Читаем На кромке сна полностью

Как можно догадаться, Паня был не очень-то общительным учеником. И что интересно, качество это было не врожденным, а приобретенным. Если в начальных классах он был типичнейшим заводилой и капитаном в любой игре, то ближе к концу школы круг его общения уже почти целиком состоял лишь из тех, с кем можно было поиграть в футбол на заднем дворе, прогулять географию в соседнем подъезде, где висела огромная, окрашенная временем в пустынный цвет карта мира, или сходить на заброшку в ближайший парк. Но особую радость составляли походы в школьный подвал, чья грузная бункерная дверь выдавала его шестидесятническое прошлое. Помещение состояло из нескольких просторных комнат и закутков, заставленных лыжами, коробками, личными вещами физруков и спортинвентарем. Здесь, в непроницаемой темноте, ребята вымещали какую-то древнюю, племенную тягу к мистицизму: слушали душераздирающие вопли одержимой Анелизы Михель и ее монологи на немецком, когда, как утверждали очевидцы, к микрофону подходил Гитлер, либо по счету все разом замолкали и прислушивались к каждому шороху, пытаясь обнаружить присутствие потусторонних сил, а иногда стучали по запертой железной двери в самой глубине бункера, ожидая услышать ответ с другой стороны. Из уроков испанского (которые, впрочем, для ребят зачастую проходили в этой сырой севильской темнице) они знали, что подвал на испанском будет «sótano», что усиливало инфернальность их предприятия. И хотя выходил оттуда Паня с тяжелой головой, маслянистой тяжестью в глазах и порядком изъеденный совестью за столь бездарно проведенное время, он раз за разом принимал инвайт, когда, как говорили в играх, у входа в инст собиралась пати хотя бы из двух тел.

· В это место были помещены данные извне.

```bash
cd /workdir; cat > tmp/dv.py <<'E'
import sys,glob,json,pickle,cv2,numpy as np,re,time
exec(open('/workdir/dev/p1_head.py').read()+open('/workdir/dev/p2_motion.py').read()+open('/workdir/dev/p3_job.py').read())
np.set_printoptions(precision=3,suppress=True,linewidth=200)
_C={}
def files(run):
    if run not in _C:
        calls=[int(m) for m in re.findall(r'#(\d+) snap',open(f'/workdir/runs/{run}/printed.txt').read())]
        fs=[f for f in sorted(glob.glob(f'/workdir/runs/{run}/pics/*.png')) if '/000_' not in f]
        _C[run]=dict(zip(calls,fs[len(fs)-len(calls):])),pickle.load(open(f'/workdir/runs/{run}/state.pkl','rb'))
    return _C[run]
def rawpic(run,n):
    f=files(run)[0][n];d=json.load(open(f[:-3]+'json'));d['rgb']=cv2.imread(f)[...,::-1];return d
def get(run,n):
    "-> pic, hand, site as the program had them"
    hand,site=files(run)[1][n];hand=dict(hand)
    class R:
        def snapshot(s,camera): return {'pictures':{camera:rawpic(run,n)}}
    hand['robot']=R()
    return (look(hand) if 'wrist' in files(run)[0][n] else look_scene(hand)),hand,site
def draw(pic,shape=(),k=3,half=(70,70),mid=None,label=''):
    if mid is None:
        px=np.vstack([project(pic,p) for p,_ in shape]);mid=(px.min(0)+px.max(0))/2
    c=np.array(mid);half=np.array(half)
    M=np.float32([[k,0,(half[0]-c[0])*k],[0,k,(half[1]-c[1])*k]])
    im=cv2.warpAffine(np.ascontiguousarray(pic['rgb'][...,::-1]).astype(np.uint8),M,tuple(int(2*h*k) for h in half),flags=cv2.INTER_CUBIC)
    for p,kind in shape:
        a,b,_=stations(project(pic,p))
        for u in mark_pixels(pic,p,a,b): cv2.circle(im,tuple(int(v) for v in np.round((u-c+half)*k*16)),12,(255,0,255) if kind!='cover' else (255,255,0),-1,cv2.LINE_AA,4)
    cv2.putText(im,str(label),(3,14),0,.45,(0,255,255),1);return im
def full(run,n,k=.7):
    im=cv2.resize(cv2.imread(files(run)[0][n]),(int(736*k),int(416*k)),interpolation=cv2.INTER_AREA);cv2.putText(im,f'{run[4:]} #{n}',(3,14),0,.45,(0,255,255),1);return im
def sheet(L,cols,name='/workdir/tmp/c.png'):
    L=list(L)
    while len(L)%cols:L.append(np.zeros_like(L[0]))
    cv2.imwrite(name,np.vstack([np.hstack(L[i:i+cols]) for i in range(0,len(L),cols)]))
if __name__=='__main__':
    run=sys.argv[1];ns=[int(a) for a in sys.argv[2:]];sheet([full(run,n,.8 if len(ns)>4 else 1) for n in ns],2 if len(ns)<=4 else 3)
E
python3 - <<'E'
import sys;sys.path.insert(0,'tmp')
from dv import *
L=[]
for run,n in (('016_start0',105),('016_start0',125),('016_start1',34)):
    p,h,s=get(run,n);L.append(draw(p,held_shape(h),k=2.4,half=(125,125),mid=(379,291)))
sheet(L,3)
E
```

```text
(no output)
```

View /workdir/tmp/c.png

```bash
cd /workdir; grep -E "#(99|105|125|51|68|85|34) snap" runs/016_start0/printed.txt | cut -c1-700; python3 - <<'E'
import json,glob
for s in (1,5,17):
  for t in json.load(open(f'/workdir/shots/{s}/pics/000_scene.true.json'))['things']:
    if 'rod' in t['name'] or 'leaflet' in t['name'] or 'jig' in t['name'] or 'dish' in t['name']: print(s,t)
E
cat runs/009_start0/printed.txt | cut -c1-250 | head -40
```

Компания эта преимущественно состояла из элементов, проводивших больше времени на учете, нежели на учебе. На вопрос, почему именно их Паня выбрал своими друзьями, он не давал себе внятного ответа, предоставляя такую возможность все тем же фрейдистам, читателям снов, подростковым писателям и прочим шарлатанам. Было в этих шлемоголовых задирах или узловатых, кучерявых, всегда в чем-то вымазанных мангустах что-то вычурно настоящее – примерно как в родной улице, грязной, разбитой и уставленной обшарпанными панельками, которая, однако, дороже всей этой центрально-тверской фанеры и пустых окон над «лашами» и «старбаксами».

Конечно, Паня еще попадал в мелкие разноклассовые компашки, и из-за разницы в возрасте внутри нее дружба эта казалась Пане особенно чистой, как бы замешанной лишь на общих интересах и взглядах. И только когда очередная такая компания столь же скоропостижно, сколь и безмолвно распалась, Паня разглядел их унизительно почвенную, акционерскую суть. Водка в Советском Союзе стоила три рубля, что не каждому было по карману. Поэтому стоящие у продовольственного синяки предлагали проходящим мимо войти в долю, спрашивая их: «Будешь третьим?». В общем, чистое акционерство.

Разница же между этими двумя ОАО заключалась лишь в недостающем ресурсе, побуждающем прибегнуть к посторонней помощи. Если для совкового синяка это были деньги, то Паниным сверстникам недоставало храбрости. Храбрости, чтобы самостоятельно налаживать свою личную жизнь. А так, внутри компании всякое намерение лишь с небольшой, сугубо моральной разницей распространялось на всех акционеров и могло до поры до времени не вызывать подозрений у их действительного адресата. Всем конфет, все в кино, все в гости. Только чуть позже, как это бывало в публичных домах, после бурного кучного танца в салоне одной-двух пар обычно не досчитываются. Таким образом, – с грустью заключил Паня, – членство в подобных кружках обусловлено самим членством и его голодом.